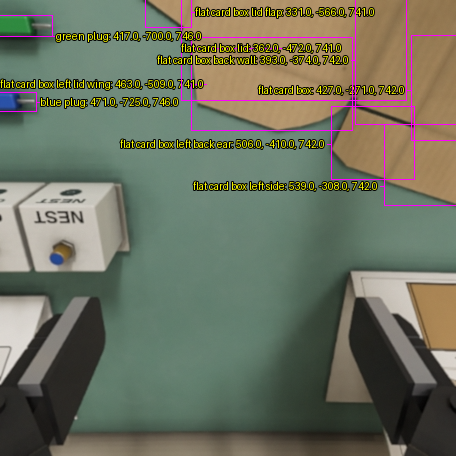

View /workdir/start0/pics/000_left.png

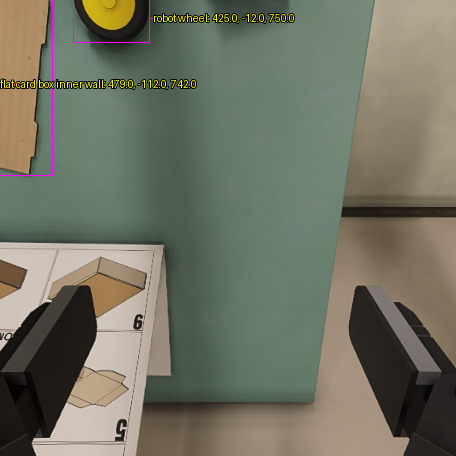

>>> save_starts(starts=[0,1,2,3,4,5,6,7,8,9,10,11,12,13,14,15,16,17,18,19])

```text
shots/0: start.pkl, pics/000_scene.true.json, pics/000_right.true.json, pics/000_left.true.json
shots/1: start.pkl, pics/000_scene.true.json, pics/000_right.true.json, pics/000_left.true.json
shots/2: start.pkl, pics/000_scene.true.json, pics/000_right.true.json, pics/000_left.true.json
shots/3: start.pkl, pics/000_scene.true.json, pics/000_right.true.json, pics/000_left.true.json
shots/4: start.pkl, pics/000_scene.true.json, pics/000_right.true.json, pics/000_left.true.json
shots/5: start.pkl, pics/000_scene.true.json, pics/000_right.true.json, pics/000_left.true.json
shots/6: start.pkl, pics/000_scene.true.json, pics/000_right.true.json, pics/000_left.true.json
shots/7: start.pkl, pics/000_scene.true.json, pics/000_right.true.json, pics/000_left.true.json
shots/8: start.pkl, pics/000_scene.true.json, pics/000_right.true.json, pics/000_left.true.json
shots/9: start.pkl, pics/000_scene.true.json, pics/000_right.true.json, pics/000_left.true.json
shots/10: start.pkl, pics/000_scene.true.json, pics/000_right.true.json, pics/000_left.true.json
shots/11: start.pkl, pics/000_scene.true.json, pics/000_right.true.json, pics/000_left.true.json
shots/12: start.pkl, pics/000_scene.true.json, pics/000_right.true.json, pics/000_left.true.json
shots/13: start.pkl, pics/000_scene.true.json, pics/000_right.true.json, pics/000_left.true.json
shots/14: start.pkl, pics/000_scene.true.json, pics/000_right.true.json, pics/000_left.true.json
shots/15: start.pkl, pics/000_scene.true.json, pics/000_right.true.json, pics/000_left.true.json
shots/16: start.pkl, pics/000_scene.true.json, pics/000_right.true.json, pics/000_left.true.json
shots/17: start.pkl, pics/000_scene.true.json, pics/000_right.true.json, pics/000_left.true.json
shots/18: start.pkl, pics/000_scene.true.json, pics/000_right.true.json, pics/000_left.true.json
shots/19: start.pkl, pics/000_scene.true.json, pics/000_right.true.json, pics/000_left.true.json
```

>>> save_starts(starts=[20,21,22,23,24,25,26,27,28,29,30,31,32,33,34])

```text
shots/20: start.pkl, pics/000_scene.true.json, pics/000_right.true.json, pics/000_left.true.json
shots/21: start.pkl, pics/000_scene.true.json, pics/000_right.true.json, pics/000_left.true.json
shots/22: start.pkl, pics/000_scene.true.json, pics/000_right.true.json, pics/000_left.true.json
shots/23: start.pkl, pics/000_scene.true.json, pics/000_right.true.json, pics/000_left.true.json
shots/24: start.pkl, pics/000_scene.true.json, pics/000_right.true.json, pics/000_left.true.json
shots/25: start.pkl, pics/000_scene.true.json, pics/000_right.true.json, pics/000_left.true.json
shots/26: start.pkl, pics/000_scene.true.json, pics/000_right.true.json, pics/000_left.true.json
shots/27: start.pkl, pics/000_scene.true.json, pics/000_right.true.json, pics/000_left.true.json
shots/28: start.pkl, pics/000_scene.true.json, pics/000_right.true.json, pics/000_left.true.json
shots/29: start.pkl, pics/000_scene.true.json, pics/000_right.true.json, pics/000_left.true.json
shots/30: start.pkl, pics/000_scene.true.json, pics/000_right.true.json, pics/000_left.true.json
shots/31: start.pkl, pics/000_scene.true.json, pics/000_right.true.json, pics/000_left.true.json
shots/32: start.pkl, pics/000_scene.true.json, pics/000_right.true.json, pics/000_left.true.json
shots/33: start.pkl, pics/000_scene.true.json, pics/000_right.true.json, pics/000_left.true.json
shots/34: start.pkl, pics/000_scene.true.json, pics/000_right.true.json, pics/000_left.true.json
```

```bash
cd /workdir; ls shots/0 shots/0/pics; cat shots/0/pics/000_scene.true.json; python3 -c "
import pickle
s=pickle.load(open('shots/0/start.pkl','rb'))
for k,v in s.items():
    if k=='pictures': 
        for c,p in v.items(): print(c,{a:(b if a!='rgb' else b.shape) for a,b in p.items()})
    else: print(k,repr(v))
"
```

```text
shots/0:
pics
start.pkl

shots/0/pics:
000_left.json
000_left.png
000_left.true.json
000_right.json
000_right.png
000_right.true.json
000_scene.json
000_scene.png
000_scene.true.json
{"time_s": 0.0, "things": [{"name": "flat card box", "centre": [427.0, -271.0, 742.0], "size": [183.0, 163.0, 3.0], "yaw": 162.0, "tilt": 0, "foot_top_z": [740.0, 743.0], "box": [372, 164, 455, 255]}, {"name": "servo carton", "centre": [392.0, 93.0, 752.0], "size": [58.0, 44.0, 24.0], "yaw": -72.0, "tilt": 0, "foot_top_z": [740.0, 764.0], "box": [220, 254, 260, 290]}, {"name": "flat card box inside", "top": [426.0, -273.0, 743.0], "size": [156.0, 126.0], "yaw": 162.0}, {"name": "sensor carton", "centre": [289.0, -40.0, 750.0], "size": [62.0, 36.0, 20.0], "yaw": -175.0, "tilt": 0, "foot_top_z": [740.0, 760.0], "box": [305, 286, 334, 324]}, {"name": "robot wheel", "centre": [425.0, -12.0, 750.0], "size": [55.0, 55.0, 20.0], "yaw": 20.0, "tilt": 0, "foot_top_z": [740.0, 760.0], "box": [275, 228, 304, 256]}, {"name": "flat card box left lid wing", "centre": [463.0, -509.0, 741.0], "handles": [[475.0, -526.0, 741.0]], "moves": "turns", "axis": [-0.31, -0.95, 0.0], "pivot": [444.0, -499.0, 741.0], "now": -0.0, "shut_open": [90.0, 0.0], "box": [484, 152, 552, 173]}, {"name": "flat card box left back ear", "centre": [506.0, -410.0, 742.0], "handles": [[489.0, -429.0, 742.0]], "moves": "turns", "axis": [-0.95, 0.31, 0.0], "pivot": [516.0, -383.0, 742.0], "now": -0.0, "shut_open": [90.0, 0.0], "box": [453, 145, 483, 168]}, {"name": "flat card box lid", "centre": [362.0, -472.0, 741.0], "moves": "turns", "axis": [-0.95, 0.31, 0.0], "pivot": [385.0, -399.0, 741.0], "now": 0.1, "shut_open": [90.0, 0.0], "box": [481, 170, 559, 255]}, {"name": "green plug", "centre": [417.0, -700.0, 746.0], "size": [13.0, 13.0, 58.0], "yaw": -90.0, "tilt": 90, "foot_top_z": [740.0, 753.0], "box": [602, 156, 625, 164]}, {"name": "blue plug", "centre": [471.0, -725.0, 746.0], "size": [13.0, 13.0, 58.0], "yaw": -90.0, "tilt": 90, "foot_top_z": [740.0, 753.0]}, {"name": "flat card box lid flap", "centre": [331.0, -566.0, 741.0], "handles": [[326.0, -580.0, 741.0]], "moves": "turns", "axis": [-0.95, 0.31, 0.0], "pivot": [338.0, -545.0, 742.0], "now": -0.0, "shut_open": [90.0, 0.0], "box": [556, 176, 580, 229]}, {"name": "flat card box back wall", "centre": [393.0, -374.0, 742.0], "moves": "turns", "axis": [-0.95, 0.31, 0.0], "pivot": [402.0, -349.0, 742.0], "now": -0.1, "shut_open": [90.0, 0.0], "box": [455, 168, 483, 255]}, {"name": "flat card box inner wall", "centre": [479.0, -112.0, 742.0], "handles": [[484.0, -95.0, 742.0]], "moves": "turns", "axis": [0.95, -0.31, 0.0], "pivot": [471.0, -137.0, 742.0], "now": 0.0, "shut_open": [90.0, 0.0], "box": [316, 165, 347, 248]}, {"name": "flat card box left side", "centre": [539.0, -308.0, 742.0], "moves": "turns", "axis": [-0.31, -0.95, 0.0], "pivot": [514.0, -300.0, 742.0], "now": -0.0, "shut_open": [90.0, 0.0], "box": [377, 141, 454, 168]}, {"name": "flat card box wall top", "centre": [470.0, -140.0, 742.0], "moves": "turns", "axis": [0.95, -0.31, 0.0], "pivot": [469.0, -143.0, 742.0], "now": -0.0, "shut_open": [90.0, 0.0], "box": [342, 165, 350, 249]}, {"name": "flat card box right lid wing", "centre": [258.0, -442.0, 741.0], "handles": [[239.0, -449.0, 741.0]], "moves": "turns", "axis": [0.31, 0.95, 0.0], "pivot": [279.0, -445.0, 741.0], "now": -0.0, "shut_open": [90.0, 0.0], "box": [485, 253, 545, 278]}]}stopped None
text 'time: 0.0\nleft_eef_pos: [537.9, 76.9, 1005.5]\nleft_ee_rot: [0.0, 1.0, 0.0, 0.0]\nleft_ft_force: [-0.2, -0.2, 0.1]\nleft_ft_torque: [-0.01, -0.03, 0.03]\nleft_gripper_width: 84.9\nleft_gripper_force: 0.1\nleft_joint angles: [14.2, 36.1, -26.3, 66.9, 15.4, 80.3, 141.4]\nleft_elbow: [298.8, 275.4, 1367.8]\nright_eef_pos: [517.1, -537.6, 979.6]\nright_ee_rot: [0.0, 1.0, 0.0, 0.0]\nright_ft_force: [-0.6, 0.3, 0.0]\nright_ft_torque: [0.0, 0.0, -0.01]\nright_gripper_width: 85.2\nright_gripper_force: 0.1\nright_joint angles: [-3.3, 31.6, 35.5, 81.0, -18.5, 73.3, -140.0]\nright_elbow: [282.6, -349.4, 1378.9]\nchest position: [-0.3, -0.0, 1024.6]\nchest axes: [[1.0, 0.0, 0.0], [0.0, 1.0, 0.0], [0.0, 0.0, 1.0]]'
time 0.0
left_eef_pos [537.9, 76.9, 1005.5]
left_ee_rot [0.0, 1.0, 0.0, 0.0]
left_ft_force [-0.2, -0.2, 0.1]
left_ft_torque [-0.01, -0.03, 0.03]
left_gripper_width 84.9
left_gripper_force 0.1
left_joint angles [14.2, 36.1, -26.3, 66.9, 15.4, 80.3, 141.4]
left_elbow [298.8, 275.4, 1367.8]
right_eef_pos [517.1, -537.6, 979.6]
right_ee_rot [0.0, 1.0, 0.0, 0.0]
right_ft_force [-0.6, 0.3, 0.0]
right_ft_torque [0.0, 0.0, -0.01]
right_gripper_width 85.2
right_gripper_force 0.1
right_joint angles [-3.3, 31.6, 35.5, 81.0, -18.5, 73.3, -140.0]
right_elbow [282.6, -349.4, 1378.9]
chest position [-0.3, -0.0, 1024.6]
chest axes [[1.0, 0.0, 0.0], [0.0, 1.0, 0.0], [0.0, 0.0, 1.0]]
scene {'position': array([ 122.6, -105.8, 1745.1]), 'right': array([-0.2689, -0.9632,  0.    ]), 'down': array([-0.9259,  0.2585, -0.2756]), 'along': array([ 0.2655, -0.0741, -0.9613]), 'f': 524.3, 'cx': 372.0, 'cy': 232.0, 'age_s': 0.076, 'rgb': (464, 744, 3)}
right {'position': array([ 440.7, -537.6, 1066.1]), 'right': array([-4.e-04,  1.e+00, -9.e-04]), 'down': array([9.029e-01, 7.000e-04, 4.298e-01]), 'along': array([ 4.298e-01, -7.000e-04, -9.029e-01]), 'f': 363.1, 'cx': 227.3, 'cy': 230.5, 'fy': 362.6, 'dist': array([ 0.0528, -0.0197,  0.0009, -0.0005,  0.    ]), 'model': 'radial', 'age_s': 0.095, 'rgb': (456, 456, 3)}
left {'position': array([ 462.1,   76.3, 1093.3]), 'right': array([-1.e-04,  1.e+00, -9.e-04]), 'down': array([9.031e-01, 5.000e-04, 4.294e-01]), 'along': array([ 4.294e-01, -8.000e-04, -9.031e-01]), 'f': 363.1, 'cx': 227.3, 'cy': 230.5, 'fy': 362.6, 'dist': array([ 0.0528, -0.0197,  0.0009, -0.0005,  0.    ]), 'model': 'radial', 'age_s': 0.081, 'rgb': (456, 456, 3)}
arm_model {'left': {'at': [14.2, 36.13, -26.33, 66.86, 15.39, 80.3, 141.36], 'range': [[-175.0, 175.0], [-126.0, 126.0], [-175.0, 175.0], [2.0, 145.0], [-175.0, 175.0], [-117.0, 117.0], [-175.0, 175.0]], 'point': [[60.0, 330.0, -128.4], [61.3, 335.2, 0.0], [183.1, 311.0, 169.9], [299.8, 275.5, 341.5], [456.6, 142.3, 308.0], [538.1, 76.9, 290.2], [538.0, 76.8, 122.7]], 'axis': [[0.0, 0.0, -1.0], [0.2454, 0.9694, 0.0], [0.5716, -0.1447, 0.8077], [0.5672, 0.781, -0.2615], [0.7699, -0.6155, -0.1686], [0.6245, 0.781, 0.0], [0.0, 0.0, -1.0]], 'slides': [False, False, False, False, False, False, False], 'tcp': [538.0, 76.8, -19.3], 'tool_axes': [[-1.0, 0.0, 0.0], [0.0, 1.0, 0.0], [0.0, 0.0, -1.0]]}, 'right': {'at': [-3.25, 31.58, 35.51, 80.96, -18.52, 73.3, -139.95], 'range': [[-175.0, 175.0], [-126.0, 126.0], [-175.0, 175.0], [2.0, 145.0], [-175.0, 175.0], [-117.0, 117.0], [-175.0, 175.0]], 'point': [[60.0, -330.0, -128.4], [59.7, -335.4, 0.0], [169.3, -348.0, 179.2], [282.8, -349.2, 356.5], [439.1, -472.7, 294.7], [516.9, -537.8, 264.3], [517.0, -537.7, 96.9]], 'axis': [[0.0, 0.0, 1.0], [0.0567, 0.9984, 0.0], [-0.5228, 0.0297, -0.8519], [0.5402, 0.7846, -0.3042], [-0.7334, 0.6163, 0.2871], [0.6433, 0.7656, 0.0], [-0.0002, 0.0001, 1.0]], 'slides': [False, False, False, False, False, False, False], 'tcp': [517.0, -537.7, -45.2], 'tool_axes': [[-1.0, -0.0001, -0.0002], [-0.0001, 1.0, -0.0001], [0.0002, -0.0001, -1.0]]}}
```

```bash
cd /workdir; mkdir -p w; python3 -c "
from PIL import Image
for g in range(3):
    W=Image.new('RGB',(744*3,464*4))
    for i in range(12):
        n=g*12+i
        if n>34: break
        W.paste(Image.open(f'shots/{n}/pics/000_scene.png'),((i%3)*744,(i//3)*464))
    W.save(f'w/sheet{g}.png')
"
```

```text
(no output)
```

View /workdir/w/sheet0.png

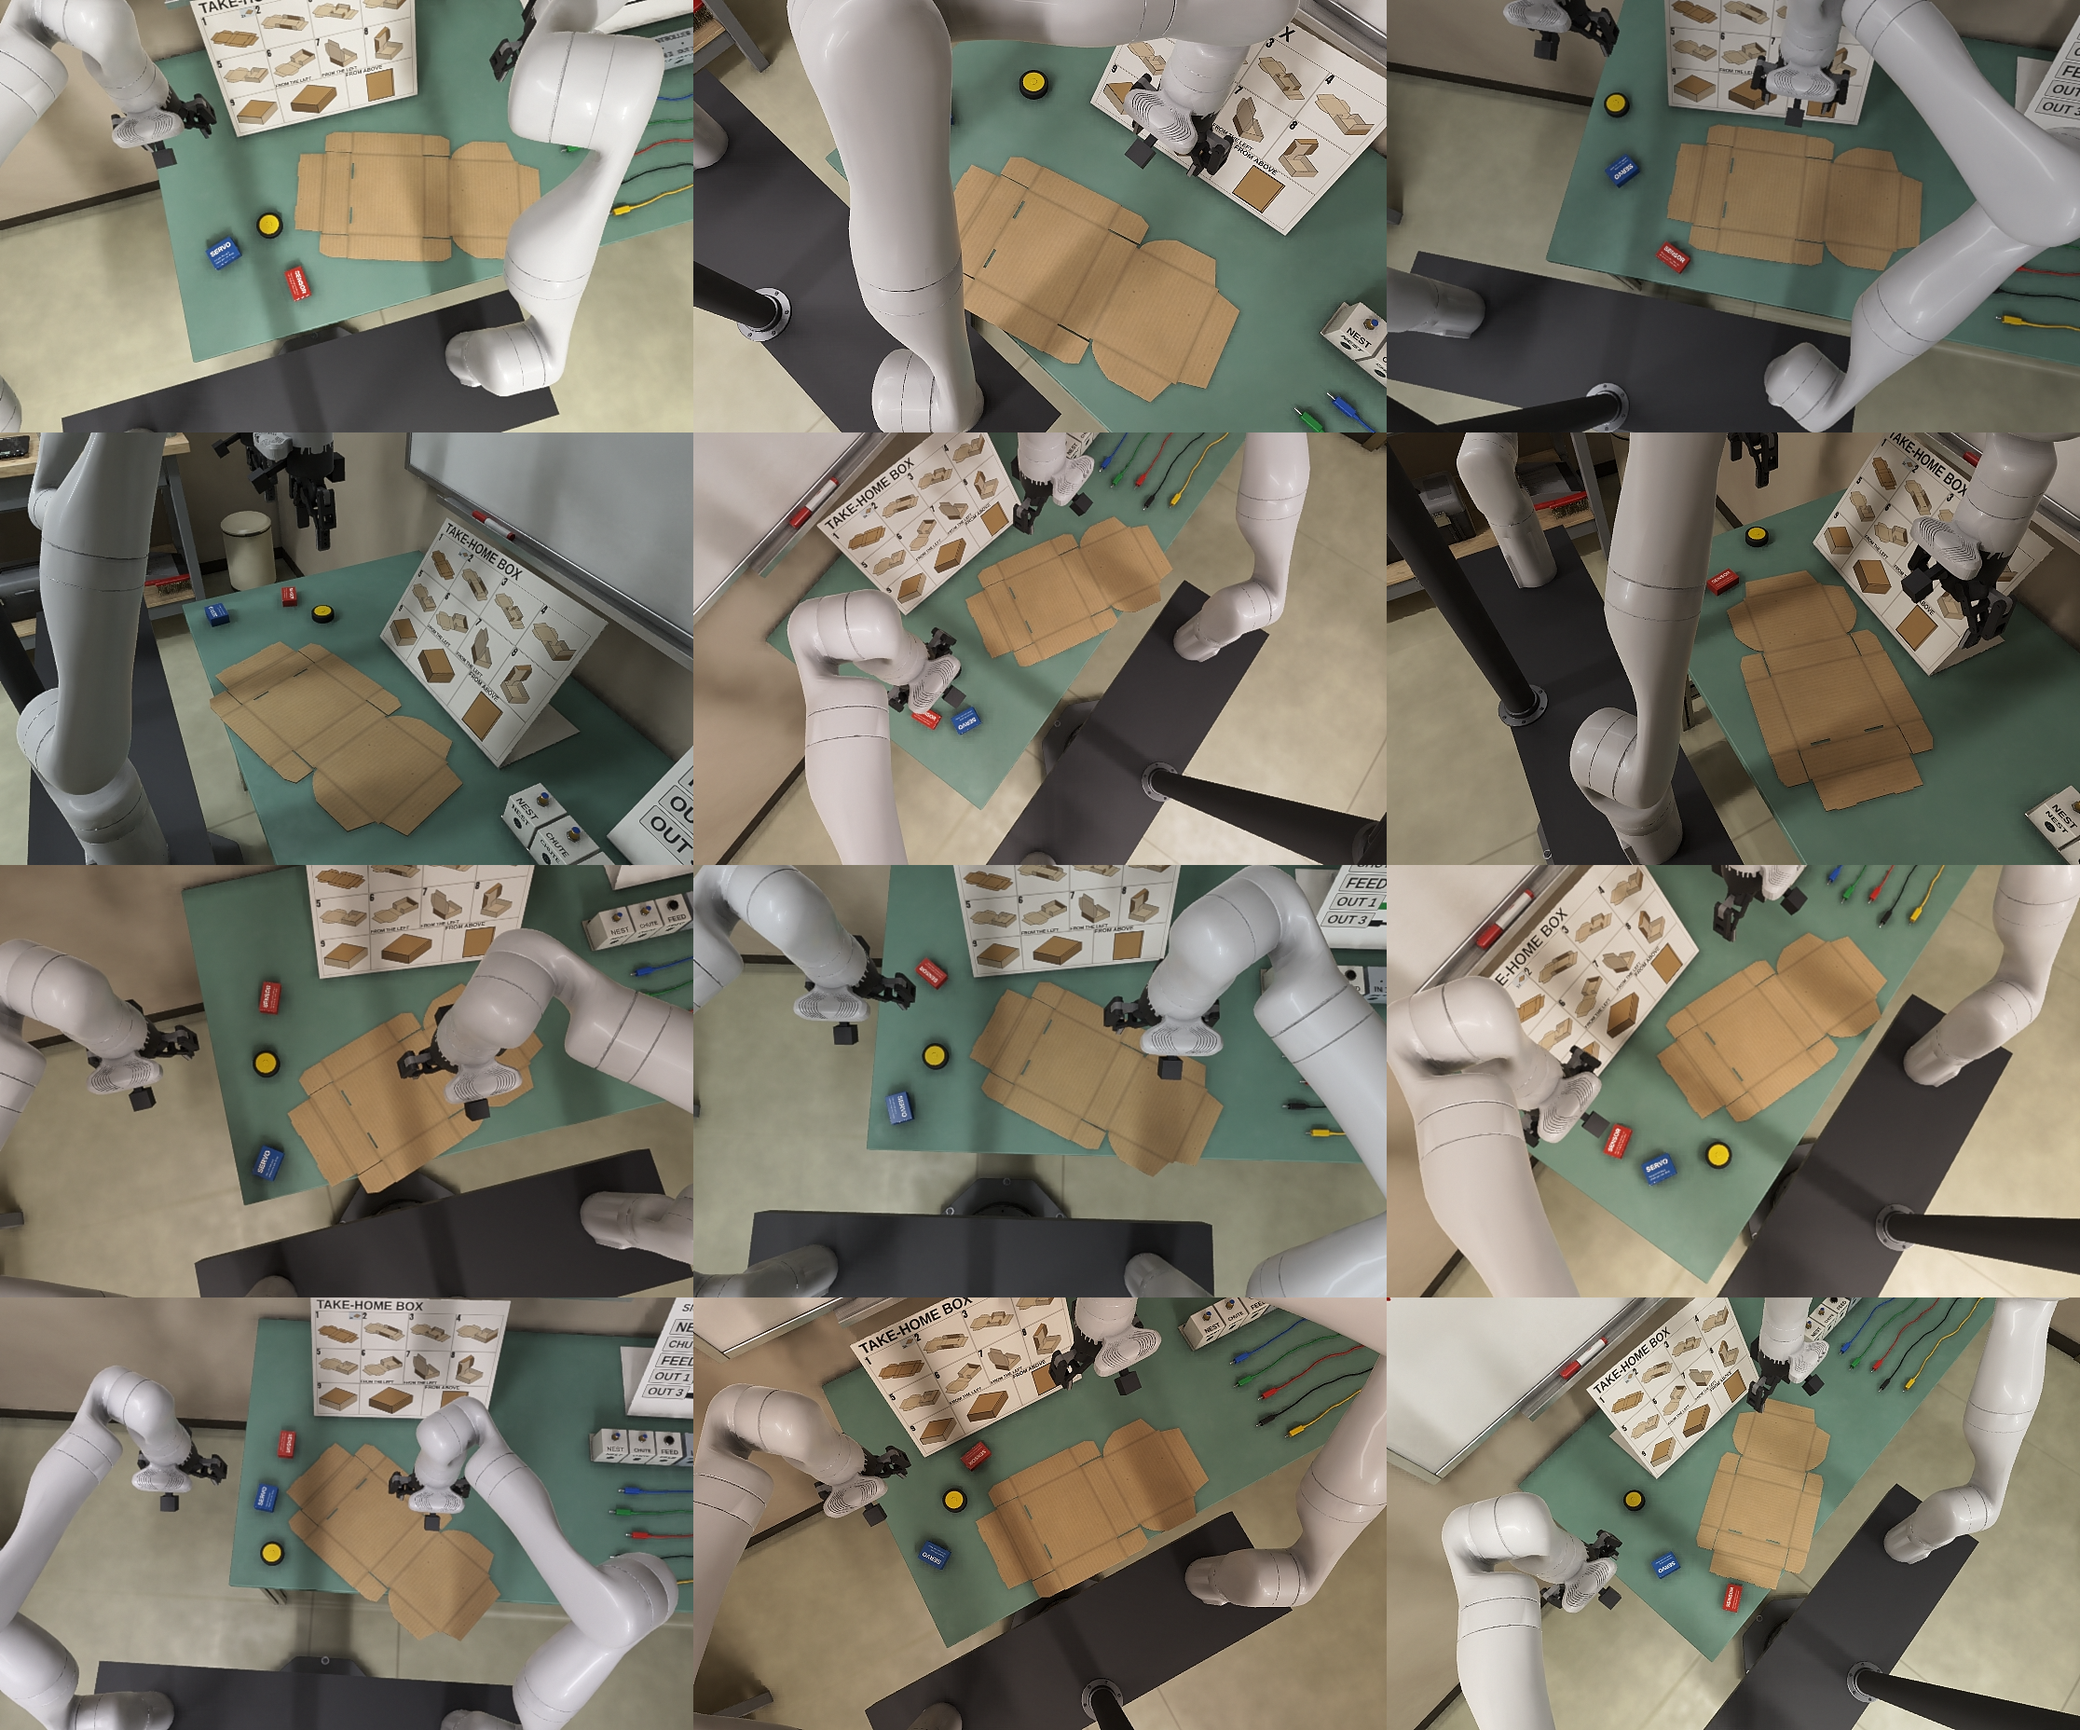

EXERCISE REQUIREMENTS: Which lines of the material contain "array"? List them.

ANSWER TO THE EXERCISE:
scene {'position': array([ 122.6, -105.8, 1745.1]), 'right': array([-0.2689, -0.9632,  0.    ]), 'down': array([-0.9259,  0.2585, -0.2756]), 'along': array([ 0.2655, -0.0741, -0.9613]), 'f': 524.3, 'cx': 372.0, 'cy': 232.0, 'age_s': 0.076, 'rgb': (464, 744, 3)}
right {'position': array([ 440.7, -537.6, 1066.1]), 'right': array([-4.e-04,  1.e+00, -9.e-04]), 'down': array([9.029e-01, 7.000e-04, 4.298e-01]), 'along': array([ 4.298e-01, -7.000e-04, -9.029e-01]), 'f': 363.1, 'cx': 227.3, 'cy': 230.5, 'fy': 362.6, 'dist': array([ 0.0528, -0.0197,  0.0009, -0.0005,  0.    ]), 'model': 'radial', 'age_s': 0.095, 'rgb': (456, 456, 3)}
left {'position': array([ 462.1,   76.3, 1093.3]), 'right': array([-1.e-04,  1.e+00, -9.e-04]), 'down': array([9.031e-01, 5.000e-04, 4.294e-01]), 'along': array([ 4.294e-01, -8.000e-04, -9.031e-01]), 'f': 363.1, 'cx': 227.3, 'cy': 230.5, 'fy': 362.6, 'dist': array([ 0.0528, -0.0197,  0.0009, -0.0005,  0.    ]), 'model': 'radial', 'age_s': 0.081, 'rgb': (456, 456, 3)}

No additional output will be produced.